Григорьев моргал, будто Америку открыл:
— Это же чудовищно — честные люди из своевременно битых подлецов. Честность, которая выгодна. Да это та же подлость! Честным может быть только непорабощенный человек.
— Григорьев… — голос Нинель Никодимовны сдавило от напряжения. — Григорьев… Кому все это надо?
— Что? — как бы споткнулся на большой скорости Григорьев.
— Мы все равно рабы! Мы всегда будем рабами… Мы рабы у самих себя!
Григорьев с сожалением на нее смотрел. И вот пальцы пружинисто сжались.
— Кто она? — глядя в окно, безлико спросила Нинель Никодимовна.
— Вы о чем?
— Пока вы рассказывали о своих странствиях, вы дважды вместо «я» сказали «мы», «мы с ней». Кто она, Григорьев?
— Никто, — ответил Григорьев.
— И это никто таскается с вами по кладбищам? И сейчас тоже здесь?
— Это просто так, — сказал Григорьев.
— Просто так? — засмеялась Нинель Никодимовна. — А вы знаете, что означает такое «просто так» у женщины?
— Мне казалось, что я говорил вам о другом, — вполне равнодушный к тому, что это означает, и почувствовавший вдруг дискомфортность от своего пребывания в мягком кресле, среди ковров и хрусталей, проговорил Григорьев.
— О да! Вы говорили, Григорьев, что хотите посвятить себя могилам. Да вы юродивый, Григорьев!

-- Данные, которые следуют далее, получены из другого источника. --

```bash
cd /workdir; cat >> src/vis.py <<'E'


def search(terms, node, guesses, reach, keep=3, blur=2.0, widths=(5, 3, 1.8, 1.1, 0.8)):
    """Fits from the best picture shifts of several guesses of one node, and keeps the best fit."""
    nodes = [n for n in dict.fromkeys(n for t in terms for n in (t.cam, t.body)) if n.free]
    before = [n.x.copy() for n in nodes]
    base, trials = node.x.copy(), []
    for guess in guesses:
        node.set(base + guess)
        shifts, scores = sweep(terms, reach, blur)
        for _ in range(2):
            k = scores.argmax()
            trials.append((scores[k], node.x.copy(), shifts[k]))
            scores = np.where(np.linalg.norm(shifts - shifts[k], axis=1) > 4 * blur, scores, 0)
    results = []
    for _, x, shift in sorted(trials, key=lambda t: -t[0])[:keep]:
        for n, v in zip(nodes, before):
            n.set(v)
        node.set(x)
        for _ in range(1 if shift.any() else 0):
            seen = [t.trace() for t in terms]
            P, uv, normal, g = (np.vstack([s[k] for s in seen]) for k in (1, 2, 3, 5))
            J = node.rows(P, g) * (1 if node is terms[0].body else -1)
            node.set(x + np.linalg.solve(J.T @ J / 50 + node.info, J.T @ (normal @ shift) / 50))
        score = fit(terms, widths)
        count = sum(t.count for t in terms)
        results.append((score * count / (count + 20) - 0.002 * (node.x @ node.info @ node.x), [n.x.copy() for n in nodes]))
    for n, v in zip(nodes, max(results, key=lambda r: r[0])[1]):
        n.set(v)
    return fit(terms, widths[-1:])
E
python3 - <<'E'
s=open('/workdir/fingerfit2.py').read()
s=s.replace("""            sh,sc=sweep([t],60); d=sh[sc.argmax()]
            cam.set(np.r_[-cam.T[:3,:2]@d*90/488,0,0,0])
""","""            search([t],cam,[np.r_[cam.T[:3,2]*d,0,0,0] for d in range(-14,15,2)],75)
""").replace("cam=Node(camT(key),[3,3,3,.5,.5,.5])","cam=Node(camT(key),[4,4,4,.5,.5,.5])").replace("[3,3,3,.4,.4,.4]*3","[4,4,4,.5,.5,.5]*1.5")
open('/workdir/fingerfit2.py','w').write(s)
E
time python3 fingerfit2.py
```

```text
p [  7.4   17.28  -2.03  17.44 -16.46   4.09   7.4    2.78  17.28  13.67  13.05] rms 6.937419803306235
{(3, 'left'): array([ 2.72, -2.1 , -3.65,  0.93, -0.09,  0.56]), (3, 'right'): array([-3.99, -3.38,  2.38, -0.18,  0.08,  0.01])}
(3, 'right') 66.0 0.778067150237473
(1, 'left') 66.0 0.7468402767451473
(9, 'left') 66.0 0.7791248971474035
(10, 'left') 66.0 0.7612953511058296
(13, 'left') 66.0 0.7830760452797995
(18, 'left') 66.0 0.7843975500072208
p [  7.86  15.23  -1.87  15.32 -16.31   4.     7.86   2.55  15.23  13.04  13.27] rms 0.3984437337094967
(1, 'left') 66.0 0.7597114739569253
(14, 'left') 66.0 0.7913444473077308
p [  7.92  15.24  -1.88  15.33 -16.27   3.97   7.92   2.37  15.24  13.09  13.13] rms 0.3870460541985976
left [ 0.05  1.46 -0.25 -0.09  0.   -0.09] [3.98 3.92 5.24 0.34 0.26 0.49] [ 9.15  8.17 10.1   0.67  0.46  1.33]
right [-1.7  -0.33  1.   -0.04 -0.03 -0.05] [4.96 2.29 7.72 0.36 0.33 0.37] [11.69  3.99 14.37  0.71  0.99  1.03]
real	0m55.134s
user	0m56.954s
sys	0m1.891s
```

Боже мой, неужели на Руси еще не перевелись юродивые!
Она засмеялась удушливо и вдруг как-то расплылась, кисти рук налились краснотой и набрякли, до этой минуты благополучно обтянутое платьем тело стало вылезать, топорщить щелк, распирать его по швам, натягивать соединяющие его белесые нитки. Григорьев с изумлением следил за этим превращением, на его глазах агонизировал один человек, а на останках, как черный, склизлый гриб на навозе, возникал другой, чужеродный и отталкивающий, и это легкое, уродливое превращение было неприличнее и стыднее всего.
Нинель Никодимовна оборвала смех и вскочила, но уже поняла бесповоротно, что предстала перед Григорьевым в самом мерзком обличье, в таком, видимо, которого и не знала в себе, но которое, судя по брезгливому лицу Григорьева, было для нее хуже смерти. Но ведь это не так, не так, не так!.. И она в беспомощности, гневе и отчаянии вцепилась в вазу с нежными гвоздиками и ринула ее на пол, и ужаснулась тому, что это его цветы, что она оскорбляет его, и чтобы доказать, что она не думала его оскорбить, Нинель Никодимовна смахнула две другие вазы, и тут же представила, как безобразно выглядит, и зажмурилась, и пошла в ярости крушить все, что попадалось, и ей хотелось, чтобы Григорьев схватил ее и убил или чтобы немедленно сделал что-нибудь скверное и поганое, чтобы можно было убить его. Но он сидел в кресле и смотрел, и Нинель Никодимовне сделалось невозможно жить, она бросилась на визжащие осколки и потребовала себе смерти, и в исступлении стала понемногу холодеть и умирать…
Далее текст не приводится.